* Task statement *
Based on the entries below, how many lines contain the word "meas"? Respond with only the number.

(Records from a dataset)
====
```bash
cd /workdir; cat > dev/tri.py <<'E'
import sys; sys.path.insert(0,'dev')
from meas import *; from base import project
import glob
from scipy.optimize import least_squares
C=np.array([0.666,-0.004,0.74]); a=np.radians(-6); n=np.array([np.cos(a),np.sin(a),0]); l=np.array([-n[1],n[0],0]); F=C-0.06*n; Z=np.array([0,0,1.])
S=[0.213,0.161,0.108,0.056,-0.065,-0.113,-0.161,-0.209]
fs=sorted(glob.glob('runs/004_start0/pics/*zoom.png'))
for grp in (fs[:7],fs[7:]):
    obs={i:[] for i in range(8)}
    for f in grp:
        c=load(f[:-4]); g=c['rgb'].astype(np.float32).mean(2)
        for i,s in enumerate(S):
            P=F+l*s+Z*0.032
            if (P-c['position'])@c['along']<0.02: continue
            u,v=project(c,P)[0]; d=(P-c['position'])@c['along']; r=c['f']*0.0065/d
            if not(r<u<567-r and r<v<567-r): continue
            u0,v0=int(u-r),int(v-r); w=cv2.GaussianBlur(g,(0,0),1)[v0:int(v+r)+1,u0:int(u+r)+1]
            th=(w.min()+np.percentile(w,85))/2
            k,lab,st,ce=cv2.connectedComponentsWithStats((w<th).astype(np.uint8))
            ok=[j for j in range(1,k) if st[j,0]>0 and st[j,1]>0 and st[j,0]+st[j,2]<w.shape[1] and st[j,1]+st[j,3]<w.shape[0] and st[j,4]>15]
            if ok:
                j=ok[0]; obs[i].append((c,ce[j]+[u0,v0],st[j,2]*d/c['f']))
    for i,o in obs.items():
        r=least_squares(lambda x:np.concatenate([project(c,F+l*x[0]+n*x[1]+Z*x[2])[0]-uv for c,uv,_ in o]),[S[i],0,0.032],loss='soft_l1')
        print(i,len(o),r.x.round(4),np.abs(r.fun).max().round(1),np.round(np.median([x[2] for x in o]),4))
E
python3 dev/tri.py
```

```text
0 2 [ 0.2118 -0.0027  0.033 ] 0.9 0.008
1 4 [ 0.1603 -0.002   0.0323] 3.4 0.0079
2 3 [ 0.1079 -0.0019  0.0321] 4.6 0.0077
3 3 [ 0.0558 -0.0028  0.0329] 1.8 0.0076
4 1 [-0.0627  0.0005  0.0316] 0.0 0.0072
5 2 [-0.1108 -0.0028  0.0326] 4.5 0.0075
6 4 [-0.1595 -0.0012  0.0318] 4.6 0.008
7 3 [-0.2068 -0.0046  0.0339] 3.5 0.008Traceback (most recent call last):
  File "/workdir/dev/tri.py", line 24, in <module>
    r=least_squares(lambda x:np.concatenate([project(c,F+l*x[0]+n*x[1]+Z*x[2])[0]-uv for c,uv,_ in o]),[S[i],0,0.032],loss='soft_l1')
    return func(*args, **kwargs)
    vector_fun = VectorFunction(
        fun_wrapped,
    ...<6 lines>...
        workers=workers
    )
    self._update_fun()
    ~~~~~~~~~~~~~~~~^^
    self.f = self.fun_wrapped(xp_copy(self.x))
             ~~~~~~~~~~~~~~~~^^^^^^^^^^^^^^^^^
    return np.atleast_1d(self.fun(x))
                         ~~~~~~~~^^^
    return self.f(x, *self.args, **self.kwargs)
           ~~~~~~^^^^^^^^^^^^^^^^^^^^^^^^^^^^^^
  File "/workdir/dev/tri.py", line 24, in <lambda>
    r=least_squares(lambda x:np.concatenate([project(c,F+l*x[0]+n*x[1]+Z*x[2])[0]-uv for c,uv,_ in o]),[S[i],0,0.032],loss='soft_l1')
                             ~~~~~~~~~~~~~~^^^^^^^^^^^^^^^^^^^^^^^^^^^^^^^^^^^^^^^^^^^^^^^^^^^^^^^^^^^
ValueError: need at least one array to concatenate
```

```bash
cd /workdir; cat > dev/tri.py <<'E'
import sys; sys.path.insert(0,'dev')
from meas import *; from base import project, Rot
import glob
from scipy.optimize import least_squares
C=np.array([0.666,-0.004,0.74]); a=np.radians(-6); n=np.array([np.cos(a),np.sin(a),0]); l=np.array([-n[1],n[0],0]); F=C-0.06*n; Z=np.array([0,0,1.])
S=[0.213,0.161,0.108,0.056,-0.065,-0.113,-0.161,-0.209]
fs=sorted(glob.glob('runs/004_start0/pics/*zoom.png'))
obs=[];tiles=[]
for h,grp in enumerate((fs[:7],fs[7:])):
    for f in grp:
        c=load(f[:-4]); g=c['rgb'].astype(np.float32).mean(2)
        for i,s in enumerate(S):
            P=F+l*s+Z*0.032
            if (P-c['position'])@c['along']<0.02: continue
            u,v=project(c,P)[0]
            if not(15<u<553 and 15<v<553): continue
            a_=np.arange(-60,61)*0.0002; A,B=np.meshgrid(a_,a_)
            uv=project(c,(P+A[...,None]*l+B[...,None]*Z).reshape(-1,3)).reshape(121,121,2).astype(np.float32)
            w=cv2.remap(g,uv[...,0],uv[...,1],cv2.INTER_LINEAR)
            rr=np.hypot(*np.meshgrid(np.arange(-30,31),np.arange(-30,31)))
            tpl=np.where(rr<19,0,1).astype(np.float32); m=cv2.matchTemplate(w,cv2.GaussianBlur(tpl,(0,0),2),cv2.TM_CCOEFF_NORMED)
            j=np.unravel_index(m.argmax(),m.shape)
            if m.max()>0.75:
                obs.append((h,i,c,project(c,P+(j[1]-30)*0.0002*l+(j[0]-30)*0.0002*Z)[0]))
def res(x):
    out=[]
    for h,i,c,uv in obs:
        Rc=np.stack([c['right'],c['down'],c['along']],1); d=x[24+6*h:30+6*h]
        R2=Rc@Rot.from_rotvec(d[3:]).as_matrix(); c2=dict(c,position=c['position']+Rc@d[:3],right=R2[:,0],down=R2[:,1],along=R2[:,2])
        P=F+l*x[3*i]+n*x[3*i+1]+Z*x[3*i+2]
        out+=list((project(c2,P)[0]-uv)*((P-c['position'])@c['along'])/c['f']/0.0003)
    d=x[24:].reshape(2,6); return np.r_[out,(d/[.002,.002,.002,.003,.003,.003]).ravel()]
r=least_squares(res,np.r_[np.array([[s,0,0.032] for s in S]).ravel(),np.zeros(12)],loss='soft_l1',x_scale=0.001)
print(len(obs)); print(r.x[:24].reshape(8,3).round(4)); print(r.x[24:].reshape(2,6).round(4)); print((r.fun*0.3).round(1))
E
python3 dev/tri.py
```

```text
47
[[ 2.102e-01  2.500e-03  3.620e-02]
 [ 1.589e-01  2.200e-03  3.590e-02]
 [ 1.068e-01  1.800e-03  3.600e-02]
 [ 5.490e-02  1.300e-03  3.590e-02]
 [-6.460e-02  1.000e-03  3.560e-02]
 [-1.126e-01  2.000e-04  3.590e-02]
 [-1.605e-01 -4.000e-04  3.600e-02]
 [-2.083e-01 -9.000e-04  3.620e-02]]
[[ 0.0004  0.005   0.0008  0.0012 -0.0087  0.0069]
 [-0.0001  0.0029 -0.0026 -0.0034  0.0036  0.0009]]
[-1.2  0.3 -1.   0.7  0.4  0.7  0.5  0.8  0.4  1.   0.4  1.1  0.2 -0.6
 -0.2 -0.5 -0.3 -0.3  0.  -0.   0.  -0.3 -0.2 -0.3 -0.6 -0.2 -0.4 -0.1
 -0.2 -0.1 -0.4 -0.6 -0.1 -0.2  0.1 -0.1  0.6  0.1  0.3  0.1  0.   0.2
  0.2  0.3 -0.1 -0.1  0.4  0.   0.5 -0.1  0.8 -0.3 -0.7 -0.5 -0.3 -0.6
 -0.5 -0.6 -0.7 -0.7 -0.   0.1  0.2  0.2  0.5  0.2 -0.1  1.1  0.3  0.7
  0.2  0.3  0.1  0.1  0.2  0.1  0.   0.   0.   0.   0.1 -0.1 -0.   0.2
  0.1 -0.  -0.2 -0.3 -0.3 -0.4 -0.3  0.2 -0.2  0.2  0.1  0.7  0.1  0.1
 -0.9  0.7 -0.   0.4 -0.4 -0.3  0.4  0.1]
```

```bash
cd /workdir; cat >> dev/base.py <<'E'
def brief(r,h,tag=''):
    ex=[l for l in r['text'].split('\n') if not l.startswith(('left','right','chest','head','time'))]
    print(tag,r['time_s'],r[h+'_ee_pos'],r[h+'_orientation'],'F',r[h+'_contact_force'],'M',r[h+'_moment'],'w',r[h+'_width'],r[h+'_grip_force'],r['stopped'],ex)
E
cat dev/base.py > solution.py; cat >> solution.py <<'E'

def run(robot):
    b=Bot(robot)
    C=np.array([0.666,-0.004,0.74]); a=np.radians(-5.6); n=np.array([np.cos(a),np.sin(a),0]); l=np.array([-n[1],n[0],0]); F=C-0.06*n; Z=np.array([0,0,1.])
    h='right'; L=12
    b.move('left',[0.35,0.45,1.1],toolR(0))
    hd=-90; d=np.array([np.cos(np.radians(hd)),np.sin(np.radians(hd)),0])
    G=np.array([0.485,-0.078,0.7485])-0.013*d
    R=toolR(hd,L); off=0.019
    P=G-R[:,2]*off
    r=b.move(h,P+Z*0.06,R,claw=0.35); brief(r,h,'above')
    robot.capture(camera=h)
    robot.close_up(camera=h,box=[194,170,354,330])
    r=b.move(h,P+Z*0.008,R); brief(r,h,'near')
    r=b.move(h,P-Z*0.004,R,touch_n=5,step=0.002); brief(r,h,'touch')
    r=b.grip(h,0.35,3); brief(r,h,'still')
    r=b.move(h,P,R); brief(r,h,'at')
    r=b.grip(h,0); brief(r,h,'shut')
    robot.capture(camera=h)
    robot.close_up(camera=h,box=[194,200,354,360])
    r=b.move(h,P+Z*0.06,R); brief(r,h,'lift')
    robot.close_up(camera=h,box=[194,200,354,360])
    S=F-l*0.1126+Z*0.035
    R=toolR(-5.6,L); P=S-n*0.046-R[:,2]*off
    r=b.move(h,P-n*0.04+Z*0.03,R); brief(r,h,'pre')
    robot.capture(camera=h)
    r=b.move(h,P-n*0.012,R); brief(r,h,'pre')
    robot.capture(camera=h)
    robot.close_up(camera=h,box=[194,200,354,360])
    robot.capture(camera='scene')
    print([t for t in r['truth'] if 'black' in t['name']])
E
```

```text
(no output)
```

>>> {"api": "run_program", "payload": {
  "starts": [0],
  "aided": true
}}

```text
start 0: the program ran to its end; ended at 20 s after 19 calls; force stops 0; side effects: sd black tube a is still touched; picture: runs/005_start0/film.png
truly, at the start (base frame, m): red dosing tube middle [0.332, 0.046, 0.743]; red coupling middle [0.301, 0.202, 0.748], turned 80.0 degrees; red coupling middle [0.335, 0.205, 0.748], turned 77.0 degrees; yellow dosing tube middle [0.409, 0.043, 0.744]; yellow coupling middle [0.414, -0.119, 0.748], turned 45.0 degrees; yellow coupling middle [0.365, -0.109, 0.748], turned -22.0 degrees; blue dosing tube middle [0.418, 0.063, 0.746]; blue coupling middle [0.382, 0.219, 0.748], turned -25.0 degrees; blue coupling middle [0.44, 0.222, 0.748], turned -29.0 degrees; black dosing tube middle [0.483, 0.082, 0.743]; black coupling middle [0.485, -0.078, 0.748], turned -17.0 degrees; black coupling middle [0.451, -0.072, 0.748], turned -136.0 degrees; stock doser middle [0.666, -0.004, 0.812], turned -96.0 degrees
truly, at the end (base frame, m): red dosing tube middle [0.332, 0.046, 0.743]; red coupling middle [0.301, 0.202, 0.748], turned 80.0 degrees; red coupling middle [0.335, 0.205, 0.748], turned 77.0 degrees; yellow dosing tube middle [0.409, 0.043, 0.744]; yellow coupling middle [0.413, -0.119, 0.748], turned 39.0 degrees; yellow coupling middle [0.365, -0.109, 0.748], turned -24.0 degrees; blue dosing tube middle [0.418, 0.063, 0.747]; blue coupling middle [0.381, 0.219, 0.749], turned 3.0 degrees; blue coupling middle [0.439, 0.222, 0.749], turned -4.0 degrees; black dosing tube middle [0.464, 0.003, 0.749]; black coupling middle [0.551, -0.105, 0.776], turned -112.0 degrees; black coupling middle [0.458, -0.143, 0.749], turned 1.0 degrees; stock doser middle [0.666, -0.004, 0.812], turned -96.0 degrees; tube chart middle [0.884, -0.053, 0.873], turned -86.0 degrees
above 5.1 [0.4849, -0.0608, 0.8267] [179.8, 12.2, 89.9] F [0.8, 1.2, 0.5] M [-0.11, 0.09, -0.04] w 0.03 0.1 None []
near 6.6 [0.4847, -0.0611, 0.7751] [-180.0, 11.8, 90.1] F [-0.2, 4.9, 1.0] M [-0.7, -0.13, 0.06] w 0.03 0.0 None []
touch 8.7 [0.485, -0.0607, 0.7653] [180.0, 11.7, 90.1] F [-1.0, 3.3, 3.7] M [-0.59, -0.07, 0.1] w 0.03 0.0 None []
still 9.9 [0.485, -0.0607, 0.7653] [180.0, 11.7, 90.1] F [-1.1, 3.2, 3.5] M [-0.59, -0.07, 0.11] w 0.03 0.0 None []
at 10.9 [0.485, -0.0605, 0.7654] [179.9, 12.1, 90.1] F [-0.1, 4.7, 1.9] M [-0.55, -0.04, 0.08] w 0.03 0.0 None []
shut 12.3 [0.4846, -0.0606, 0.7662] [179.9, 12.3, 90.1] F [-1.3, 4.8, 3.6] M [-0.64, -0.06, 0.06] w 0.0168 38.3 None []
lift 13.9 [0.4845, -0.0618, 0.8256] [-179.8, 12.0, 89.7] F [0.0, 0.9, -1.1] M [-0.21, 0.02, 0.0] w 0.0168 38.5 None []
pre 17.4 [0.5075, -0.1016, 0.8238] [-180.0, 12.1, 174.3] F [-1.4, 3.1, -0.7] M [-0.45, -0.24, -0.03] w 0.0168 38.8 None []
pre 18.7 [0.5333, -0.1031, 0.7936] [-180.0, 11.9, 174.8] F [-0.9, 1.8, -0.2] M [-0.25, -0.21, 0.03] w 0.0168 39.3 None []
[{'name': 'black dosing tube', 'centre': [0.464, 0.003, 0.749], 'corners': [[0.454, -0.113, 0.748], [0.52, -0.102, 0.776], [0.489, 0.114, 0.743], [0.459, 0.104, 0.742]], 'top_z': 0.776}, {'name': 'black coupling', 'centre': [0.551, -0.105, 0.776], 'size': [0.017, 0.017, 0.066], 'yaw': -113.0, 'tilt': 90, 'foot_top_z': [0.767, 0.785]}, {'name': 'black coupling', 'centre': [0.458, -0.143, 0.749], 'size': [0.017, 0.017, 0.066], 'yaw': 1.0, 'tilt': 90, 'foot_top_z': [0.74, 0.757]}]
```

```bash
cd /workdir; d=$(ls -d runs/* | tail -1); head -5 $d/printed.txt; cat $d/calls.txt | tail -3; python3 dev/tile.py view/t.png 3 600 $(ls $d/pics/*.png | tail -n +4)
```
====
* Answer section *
2